In this chapter, we have presented a promising framework, AdaCoDT, for automatic staining pattern classification of HEp-2 cells to support the diagnosis of specific autoimmune diseases. It is verified that LBP related features can be successfully applied for classifying the staining pattern of HEp-2 cells based on the recent researches on the staining patterns analysis and classification. However, the LBP quantizes the local structures into only two quantized levels by thresholding the neighboring pixel intensity with that of the center one, thus some important information is lost. To reserve more discriminative information, we propose a CoDT feature which directly adpots the differential vectors of micro-texton and its neighborhoods. It further captures the spatial information between neighboring micro-textons, thus it can provide strong discriminative and descriptive capability.
In addition, the BoW framework, which is one of the most famous and efficient approaches for image categorization, has been applied in classification of HEp-2 staining patterns and has shown impressive performance. Unfortunately, the BoW approach suffers from its own problems which are the inevitable information loss in feature quantization process and the high computational cost to built BoW representation. To handle these problems, we make use of the FK principal for staining pattern classification. It characterizes an image by a gradient vector derived from a generative process of the training data, thus the resulting representation is adapted to the staining pattern classification task. Meanwhile, with the same size of vocabulary, the FK based method can extract much larger image representation than the BoW representation.
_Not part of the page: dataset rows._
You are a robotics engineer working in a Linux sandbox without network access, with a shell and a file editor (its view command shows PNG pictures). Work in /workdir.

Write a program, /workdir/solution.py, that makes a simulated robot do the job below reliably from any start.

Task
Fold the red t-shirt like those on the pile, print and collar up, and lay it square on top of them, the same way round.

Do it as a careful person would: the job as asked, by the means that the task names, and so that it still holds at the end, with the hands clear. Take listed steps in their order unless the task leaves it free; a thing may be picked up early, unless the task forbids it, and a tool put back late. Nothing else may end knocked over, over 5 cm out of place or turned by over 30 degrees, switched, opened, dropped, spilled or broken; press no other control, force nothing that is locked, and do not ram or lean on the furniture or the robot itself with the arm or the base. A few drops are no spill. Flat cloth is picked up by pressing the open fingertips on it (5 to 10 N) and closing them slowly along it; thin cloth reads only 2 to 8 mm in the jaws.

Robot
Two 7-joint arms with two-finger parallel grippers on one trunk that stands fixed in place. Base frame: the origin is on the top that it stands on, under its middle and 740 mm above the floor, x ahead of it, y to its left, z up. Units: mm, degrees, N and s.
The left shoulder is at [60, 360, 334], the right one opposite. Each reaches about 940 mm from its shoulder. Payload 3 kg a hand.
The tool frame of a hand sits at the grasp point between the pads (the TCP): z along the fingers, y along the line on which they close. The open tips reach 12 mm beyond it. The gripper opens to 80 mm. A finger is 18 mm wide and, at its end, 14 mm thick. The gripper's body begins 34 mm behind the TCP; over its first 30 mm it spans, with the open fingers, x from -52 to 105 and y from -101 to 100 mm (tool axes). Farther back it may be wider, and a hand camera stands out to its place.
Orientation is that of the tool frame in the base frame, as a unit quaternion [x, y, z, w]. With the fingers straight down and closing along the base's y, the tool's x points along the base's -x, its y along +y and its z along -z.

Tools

Hence, it can provide excellent performance with simple linear classifier.
Within the proposed AdaCoDT framework, we first extract the CoDT feature from each HEp-2 cell image. Then, we approximate the distribution of CoDT feature as a GMM which can adaptively partition the CoDT feature space for the classification task. Finally, we obtain a high discriminative and powerful descriptive HEp-2 cell image representation based on the adaptive CoDT feature space using FK principle. We feed the image representation into a linear SVM classifier to predict staining patterns of the HEp-2 cells. Our proposed AdaCoDT method combines the strengths of generative and discriminative approaches, therefore it can achieve excellent classification performance. Experimental results on the ICPR2012 dataset and the ICIP2013 training dataset validate that the AdaCoDT method can provide superior performance for HEp-2 cells classification, compared with the traditional LBP and its extensions. The new feature encoding method also improves the classification performance in comparison of the BoW representation.